Fraud Friday – New Frontier Chief Credit Officer Guilty
February 14, 2013
A notorious community bank failure that cost the FDIC $670 million and left Greely, Colorado without a Main Street bank closed the books on another fraudster.
Its’ Chief Lending Officer has pled guilty to bank fraud.
Writes the Northern Colorado Business Report, “In July 2003, prosecutors said, Bell helped arrange a deal between a dairy farm owner and two other individuals — prosecutors have withheld their identities — who bought 1,900 cows and leased them to the farmer. The farmer agreed to the deal because he had reached the bank’s legal lending limit and the bank was unable to loan him money that he would have used to buy the cows himself.
“The individuals who bought the cows did so on the understanding that they would receive a $2.5 million loan from the bank to move forward.

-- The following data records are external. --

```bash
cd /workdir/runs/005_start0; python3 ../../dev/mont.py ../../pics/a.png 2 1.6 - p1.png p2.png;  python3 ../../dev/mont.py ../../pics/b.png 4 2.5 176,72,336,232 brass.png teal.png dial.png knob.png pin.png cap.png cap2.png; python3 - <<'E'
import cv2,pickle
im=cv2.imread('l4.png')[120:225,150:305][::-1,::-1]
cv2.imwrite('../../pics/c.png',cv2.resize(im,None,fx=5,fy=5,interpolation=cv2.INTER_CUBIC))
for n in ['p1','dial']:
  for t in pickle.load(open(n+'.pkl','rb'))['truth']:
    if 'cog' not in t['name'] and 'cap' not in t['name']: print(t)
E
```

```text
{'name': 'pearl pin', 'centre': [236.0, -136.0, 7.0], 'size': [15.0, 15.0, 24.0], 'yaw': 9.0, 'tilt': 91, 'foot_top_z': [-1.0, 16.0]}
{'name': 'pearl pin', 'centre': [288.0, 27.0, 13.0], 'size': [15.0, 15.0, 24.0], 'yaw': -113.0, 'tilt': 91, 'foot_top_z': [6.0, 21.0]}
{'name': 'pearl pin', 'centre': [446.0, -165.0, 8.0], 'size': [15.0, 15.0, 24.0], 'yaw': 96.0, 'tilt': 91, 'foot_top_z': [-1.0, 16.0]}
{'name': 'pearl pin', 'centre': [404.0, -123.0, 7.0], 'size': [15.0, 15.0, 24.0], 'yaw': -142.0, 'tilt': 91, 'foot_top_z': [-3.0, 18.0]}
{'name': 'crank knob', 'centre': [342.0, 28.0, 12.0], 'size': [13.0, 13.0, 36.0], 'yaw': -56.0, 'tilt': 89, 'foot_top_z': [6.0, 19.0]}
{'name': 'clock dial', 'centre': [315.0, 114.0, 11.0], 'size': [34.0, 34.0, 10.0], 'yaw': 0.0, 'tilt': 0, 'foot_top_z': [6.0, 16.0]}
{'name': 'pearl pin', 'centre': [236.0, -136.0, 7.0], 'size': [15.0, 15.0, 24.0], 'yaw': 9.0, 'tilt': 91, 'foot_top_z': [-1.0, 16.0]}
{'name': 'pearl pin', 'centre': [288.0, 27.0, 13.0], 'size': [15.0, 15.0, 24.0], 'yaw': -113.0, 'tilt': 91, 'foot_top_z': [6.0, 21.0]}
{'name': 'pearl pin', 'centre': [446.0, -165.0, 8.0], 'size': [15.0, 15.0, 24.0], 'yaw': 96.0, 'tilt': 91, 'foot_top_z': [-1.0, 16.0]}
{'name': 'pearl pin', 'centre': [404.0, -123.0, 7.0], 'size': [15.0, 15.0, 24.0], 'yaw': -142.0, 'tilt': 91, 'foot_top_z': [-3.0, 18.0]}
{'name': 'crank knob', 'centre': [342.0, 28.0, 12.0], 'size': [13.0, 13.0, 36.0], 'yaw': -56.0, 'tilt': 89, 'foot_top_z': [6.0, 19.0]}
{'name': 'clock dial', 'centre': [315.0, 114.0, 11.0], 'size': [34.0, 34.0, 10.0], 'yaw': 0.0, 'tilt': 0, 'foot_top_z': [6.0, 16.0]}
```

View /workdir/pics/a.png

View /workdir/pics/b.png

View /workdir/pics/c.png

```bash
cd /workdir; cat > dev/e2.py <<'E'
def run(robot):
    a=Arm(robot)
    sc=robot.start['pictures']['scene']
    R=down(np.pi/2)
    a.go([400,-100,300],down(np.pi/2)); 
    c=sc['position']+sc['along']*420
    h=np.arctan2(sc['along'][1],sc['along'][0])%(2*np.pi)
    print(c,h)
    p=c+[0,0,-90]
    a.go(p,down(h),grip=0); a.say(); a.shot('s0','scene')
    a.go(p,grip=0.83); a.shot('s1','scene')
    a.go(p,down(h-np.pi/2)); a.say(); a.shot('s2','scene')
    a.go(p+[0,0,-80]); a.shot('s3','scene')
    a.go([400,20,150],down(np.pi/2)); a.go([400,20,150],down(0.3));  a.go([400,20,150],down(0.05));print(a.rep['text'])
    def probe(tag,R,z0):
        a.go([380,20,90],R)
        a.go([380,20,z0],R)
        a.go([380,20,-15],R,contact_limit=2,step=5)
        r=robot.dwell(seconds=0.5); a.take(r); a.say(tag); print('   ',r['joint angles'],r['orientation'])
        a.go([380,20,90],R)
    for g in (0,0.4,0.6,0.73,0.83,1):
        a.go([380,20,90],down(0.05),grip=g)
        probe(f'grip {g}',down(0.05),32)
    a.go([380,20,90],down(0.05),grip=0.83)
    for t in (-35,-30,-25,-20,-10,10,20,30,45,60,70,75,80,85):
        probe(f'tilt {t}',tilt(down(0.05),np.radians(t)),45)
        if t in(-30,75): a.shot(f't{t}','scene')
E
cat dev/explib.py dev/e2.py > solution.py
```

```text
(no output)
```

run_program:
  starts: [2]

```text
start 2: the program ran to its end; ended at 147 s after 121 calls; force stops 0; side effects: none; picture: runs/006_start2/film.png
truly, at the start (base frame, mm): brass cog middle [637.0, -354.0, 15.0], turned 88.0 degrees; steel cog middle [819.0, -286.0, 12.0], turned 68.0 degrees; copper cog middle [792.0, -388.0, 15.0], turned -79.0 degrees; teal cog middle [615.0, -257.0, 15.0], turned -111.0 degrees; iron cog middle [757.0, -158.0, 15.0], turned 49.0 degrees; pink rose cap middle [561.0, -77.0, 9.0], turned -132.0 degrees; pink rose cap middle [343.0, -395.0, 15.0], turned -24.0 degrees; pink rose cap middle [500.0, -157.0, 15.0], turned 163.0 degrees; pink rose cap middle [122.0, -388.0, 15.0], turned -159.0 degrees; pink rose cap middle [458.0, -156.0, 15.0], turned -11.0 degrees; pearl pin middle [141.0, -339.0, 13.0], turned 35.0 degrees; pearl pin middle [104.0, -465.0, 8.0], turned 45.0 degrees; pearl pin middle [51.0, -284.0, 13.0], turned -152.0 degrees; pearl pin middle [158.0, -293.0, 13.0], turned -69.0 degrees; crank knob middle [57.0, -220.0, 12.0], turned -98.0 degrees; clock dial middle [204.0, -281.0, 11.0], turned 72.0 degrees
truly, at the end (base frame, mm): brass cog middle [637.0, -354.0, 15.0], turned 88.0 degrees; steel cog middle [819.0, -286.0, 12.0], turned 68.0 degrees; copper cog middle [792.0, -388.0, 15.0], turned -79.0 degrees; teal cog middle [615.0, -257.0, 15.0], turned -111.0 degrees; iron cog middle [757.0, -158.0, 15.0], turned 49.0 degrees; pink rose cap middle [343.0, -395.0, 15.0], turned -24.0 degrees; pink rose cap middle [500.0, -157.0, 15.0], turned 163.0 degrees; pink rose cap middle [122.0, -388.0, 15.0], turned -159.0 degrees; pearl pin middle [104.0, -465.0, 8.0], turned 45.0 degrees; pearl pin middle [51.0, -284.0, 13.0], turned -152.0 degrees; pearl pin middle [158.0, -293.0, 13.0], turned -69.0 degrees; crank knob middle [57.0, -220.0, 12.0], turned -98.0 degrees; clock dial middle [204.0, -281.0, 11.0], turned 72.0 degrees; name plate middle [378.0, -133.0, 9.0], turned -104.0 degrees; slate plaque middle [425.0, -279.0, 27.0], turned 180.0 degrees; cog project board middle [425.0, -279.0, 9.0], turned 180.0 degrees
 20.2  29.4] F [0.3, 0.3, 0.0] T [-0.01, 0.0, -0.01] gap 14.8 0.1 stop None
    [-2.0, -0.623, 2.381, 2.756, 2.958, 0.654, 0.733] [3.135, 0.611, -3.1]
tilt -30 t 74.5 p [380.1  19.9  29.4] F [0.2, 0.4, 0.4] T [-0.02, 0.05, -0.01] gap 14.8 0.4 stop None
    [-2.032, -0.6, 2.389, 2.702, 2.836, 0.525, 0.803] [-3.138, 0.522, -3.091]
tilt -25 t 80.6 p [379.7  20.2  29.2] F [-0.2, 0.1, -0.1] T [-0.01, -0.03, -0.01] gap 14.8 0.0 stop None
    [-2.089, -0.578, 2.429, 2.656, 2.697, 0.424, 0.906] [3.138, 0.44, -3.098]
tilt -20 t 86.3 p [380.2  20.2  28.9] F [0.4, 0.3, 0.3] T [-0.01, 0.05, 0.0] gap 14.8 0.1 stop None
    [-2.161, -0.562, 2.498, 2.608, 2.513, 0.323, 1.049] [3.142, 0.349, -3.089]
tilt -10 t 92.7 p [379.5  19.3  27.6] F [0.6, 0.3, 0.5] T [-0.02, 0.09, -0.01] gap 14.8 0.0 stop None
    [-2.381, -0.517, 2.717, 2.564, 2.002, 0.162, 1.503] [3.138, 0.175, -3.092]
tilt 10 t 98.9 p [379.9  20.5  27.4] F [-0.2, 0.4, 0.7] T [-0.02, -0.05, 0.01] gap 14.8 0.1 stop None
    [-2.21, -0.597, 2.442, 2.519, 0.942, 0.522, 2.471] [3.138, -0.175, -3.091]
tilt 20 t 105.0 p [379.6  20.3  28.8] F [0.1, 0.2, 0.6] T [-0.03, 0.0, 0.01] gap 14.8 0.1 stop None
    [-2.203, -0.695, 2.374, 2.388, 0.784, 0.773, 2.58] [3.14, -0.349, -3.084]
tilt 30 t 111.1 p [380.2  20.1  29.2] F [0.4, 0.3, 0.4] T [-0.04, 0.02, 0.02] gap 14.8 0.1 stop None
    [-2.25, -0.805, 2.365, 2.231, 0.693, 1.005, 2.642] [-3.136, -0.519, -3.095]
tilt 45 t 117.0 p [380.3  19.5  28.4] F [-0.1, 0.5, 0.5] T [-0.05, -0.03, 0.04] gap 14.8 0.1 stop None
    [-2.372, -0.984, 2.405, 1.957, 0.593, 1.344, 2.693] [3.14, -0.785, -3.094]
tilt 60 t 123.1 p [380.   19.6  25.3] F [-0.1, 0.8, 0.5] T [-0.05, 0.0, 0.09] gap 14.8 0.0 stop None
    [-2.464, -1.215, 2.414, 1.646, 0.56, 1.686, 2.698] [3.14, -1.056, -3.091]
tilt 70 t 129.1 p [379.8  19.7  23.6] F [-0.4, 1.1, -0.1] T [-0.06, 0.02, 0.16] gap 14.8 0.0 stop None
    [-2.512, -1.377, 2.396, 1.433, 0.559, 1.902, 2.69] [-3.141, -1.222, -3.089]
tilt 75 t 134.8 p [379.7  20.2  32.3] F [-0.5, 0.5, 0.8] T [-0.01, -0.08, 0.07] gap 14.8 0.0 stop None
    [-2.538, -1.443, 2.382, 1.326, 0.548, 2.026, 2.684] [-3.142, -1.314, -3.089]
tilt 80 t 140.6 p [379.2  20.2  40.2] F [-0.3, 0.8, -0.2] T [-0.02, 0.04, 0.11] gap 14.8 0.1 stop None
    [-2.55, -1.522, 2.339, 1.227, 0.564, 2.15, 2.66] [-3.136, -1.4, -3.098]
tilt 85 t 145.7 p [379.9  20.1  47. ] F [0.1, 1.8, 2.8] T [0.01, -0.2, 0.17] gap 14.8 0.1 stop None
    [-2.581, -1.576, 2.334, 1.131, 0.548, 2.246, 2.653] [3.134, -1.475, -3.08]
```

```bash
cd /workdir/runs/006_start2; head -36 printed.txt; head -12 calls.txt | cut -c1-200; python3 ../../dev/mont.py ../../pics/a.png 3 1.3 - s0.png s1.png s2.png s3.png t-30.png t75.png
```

Bell misled the loan committee by saying that the collateral pledged on the loan — a $100,000 CD — belonged to the borrowers when, in fact, it was held by a sister of one of the individuals seeking the loan.
“That woman, as it turned out, had been dating Bell since 2002 and was engaged to him. She was identified in the paperwork only as “B.F.”
“Among other points that he failed to disclose, Bell never divulged that the woman’s share of the profits — about $10,000 a month — would be deposited into a joint bank account in their names.
“Between November 2005 and December 2008, the woman received 37 checks for a total amount of $389,126.78.
“In another deal that led the charges against him, Bell used his parents to help engineer a series of transactions in 2007 involving the same dairy farm owner — identified only as J.J. Bell persuaded his parents to take out a $9.7 million loan from New Frontier and then misapplied about $662,000 of the loan proceeds by writing a check in that amount to the dairy farmer. The bank had never been told that any of the loan proceeds would go to J.J. or his company.
“Some of the money — about $75,000 — also ended up in Bell’s own accounts and his joint account with B.F. She used the money to pay down a line of credit that she had used in early 2008 to buy a Corvette. Shortly after that purchase, Bell and B.F. had ended their relationship. Bell kept the car.”